Mosques flourishing, French churches up for sale

by Giulio Meotti‏

A traveller to Eastern Europe can visit the sites of once-famous yeshivas like Slobodka, Kelm, Volozhin Telze and Ponevech and mourn at seeing buildings that once echoed with Talmudic study and which are now either empty ruins or have been transformed into community centers or shops.

Those yeshivas, however, abandoned because of the Holocaust and prior periods of persecution, and the shuls burned to the ground by Nazis and their cohorts, have been reborn in Israel (and the USA)..Today, the sound of Torah echoes from thousands of voices, more than there ever were in the renowned European yeshivas.

One cannot say the same about what is happening to Christianity in Europe, with France at the head. The worshipers are no more, and now it is the turn of the buildings.

“Should we abandon the churches of our villages, victims of de-Christianization?”, asks Stéphane Bern, commissioned by Emmanuel Macron to protect French cultural heritage, in a new essay for La Reveue des deux mondes.

On its website, the Patrice Besse real estate agency, which specializes in historic buildings, lists thirty churches currently for sale. Per square meter, desecrated churches are the cheapest lots in the country.

In Berry, a 12th-century Romanesque church is on sale for 150,000 euros. In Granville, the church of Saint Paul is on sale in the form of a lease for €30,000, “agency fees included”. In Paris, the church of Saint Rita, built in 1900, was sold to real estate developer Thierry Mainguet.

Since 2000, fifty churches have not had the luck of Santa Rita and have been destroyed. As in Finistère, the Notre-Dame de Gwel-Mor chapel in Morgat, of which not even the stained glass windows have been saved. The Goélands chapel in Saint-Jean-de-Monts was razed to the ground to make it a residential complex.

Meanwhile, for the first time in its history, no cardinal in office will sit in France, now that Archbishops emeritus Vingt-Trois (Paris), Barbarin (Lyon) and Ricard (Bordeaux) have joined the cohort of retirees.

“Should we perhaps remember that the chairs of Rouen, Toulouse, Lille or Rennes, fifty years ago, were occupied by cardinals?”, wrote Hadrein Desuin in Causeur.
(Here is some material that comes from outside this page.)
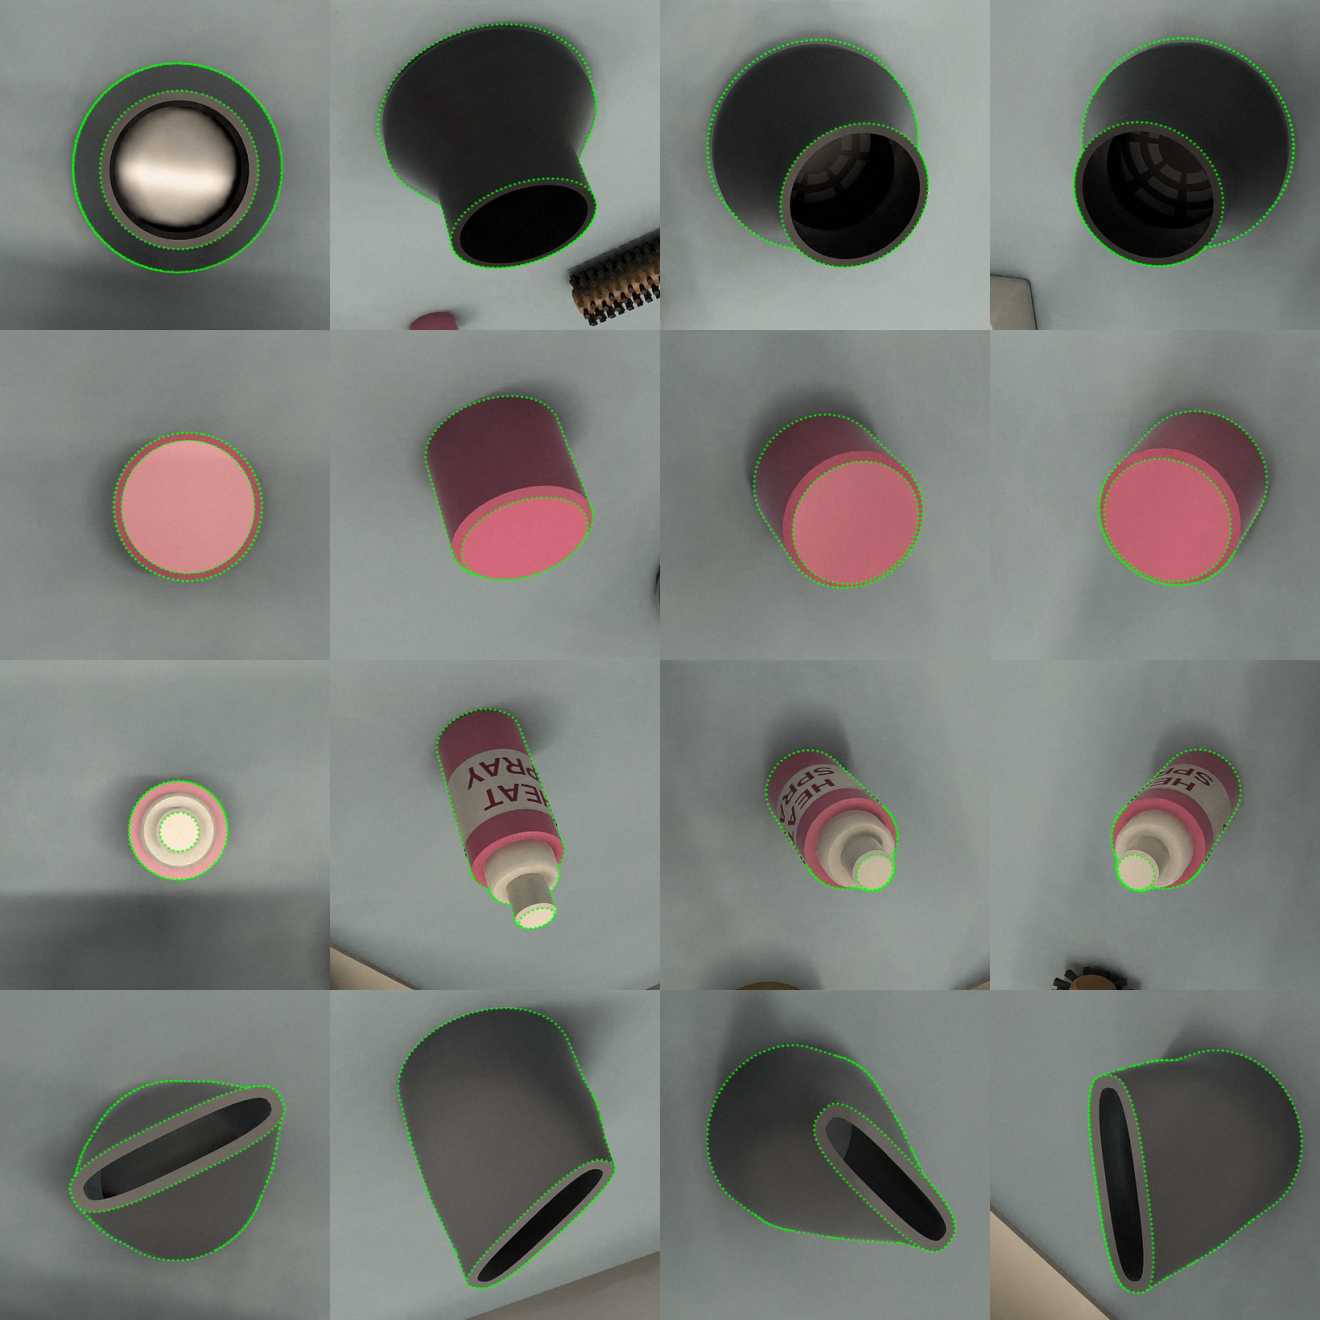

This is the fate of Christianity in France in 2020: The chapel of the Poor Clares in Rennes becomes a gym, the church of Saint-Christophe in Meaux a lingerie shop, the church of Angers is bought by former footballer Steve Savidan to make it a nightclub, the chapel of the convent of Charity-Notre-Dame becomes an Axa agency, the church of Saint-Jean-de-la-Rive in Graulhet becomes a mosque, the church of Saint-Christophe de Meaux is transformed into a restaurant, a hotel in Poitiers, a nightclub in Angers, a shop in Nantes, a cultural center in Tourcoing, a concert hall in Hirson … it goes on.

In Rouen, where Father Jacques Hamel was killed by two Islamic fundamentalists a year ago during the morning mass, the conversion of four churches is underway, two of which suffered damage during the French Revolution: Saint-Pierre-du-Chatel, bombed in 1944, will become La Métropolitaine, a luxury restaurant and hotel rooms; Sainte-Croix-des-Pelletiers will welcome the Bekmiettes café, while the Saint-Nicaise church, classified as a historical monument, will become the Ragnar brewery.

Le Monde: “Five churches transformed into hotels – to sleep like a Pope”.

Marcel Proust, the greatest French writer of the XX century, already realized what was at stake in 1904, when he wrote in Le Figaro: “Suppose for a moment that Catholicism had been dead for centuries, that the traditions of its worship had been lost. Only the unspeaking and forlorn cathedrals remain; they have become unintelligible yet remain admirable”.

We don’t suppose anymore, now we know it. We know that another religion’s minarets rise in the French skies.